05 March 2008

Body | Artist | Surgeon

While I cannot agree with New Media artist Stelarc's premise that 'the body is obsolete' - yet - who can argue with his pre-millennial statement:
The body is neither a very efficient nor very durable structure. It malfunctions often and fatigues quickly; its performance is determined by its age. It is susceptible to disease and is doomed to a certain and early death. Its survival parameters are very slim - it can survive only weeks without food, days without water and minutes without oxygen (1998)
This is the first in a series of posts exploring intersections of art & surgery. Blame Carnal Artist Marie Orlan, whose work I was first exposed to as a HAMS student @ UCL.

The hybridization and augmentation of the human form motivated by reasons other than reparation & disease are contemporary realities. Plastic surgery and prosthetics have evolved from servicing compensation and lack (mastectomy, amputation) to re-forming the body to aesthetic or idealized visions, enhancing sensory capabilities and eventually to serve a Transhumanist agenda.

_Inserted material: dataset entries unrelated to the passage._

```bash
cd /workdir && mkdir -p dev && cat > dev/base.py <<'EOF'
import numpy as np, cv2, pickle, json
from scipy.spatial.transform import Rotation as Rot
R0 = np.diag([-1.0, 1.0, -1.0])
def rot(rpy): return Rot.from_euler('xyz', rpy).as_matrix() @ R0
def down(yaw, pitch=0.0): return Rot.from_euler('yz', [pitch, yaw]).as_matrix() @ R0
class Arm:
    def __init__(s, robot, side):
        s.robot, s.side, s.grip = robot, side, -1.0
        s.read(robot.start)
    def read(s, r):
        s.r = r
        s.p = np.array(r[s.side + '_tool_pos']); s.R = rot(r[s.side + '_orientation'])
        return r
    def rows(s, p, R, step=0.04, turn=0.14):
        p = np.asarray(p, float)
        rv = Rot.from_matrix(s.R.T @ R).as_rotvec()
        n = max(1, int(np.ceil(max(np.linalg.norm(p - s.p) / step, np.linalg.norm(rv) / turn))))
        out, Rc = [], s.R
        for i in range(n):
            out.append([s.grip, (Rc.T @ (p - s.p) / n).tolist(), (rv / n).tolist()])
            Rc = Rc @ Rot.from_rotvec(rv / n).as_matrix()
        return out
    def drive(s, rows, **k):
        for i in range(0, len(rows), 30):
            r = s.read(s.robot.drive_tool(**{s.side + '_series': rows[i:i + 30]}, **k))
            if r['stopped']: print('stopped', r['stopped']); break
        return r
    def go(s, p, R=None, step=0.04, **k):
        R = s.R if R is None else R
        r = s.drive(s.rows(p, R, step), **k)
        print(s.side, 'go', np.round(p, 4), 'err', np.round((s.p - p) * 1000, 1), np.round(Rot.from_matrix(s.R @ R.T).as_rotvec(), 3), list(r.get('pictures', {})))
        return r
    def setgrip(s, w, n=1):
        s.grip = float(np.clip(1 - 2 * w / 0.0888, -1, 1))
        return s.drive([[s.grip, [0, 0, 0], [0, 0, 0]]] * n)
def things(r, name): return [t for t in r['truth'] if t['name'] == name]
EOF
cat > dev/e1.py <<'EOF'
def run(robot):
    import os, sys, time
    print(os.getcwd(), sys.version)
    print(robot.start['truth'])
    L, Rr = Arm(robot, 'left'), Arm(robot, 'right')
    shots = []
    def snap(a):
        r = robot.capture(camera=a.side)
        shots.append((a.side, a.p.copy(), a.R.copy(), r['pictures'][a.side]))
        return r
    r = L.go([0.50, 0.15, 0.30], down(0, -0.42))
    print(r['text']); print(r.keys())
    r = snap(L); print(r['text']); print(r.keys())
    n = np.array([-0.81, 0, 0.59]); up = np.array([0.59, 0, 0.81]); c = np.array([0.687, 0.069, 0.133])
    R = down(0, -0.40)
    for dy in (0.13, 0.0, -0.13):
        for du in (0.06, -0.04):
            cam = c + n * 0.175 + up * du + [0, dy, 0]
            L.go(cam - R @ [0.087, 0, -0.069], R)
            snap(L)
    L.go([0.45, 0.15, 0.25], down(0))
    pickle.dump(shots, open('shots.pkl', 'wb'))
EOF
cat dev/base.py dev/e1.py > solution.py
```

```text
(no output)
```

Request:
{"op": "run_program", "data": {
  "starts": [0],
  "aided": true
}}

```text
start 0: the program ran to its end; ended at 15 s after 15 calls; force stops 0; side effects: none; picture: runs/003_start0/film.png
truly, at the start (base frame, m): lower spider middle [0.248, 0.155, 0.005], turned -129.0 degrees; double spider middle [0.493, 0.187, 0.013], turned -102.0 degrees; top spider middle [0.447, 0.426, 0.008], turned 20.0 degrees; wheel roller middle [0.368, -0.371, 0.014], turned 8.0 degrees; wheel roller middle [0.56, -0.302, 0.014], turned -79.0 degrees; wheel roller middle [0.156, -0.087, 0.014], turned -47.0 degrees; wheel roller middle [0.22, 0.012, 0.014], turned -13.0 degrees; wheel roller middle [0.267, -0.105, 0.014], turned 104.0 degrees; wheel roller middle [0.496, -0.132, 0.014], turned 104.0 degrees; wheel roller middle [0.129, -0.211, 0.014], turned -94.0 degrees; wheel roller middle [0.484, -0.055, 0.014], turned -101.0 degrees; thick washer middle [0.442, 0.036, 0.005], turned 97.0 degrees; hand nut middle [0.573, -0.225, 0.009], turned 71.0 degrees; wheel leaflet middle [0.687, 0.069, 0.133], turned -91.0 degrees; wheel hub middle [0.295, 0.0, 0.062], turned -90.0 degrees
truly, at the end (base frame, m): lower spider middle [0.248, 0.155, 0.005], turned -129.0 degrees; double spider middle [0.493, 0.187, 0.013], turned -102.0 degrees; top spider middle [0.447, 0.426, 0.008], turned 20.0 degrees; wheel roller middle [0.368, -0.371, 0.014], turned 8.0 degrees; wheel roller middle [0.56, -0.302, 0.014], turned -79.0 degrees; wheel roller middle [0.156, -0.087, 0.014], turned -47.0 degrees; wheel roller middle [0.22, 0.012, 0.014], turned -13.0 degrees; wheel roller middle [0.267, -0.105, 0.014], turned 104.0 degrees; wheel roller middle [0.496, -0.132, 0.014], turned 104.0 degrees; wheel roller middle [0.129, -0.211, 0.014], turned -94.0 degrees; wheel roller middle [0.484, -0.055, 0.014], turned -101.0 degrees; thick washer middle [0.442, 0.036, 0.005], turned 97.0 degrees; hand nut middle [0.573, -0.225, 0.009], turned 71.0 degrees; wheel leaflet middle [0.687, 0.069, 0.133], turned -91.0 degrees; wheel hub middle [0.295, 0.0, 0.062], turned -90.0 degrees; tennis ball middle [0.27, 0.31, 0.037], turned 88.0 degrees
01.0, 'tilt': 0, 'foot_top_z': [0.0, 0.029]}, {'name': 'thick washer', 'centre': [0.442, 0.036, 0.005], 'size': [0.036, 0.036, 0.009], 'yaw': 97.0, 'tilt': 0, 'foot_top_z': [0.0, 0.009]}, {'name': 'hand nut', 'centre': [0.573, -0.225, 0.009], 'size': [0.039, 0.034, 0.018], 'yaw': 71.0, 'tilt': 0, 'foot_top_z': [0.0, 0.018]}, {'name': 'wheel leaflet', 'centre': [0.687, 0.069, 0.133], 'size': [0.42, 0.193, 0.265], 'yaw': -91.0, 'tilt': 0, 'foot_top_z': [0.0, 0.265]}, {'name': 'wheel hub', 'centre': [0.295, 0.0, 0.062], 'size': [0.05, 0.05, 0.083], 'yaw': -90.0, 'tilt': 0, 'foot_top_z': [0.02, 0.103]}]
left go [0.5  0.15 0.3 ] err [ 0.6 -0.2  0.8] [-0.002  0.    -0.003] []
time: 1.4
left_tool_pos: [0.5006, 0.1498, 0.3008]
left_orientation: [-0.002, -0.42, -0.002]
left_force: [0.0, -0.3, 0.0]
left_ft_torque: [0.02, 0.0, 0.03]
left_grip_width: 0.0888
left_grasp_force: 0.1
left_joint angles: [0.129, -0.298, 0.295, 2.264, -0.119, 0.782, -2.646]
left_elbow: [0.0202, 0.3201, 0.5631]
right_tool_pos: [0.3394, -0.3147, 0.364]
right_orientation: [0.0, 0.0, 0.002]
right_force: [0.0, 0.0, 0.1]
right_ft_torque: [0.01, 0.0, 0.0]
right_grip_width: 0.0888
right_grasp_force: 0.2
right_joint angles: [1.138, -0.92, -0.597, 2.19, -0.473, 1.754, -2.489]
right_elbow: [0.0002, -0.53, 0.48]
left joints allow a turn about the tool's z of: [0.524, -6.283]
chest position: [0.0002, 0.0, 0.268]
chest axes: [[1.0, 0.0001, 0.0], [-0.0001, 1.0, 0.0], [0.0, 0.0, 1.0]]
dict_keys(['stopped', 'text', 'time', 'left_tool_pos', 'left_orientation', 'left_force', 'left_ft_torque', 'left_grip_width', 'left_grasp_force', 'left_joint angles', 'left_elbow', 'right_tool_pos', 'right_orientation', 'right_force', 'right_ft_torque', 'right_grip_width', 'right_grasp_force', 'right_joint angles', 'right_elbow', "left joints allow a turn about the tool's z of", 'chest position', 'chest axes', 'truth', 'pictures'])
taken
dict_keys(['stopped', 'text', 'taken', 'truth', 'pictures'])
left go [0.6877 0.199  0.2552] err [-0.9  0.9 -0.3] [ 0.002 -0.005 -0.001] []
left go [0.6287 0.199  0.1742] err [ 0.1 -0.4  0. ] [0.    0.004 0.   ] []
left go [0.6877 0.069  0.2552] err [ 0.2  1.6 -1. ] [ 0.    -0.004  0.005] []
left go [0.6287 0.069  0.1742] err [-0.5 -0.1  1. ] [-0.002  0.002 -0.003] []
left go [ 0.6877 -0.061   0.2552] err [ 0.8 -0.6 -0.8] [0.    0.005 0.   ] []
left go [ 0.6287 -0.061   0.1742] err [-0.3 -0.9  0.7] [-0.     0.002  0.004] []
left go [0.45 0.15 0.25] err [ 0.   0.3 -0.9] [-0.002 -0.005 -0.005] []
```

Nevertheless, the traditional definitions of surgery -- along the lines of 'a medical procedure involving an incision with instruments' -- are consistently appended with references to purpose of 'removing diseased tissue', 'to repair damage' and 'work of treating diseases, injuries, or deformities'.

Collaborations between surgeons and groundbreaking artists necessitate that traditional definitions be updated. To quote Stelarc once more,
'Altering the architecture of the body results in adjusting and extending its awareness of the world.'
Surgeons are moving beyond those roles prescribed by drug companies & HMOs, and are becoming complicit in the redefinition of the human form, and eventually what it is to be human.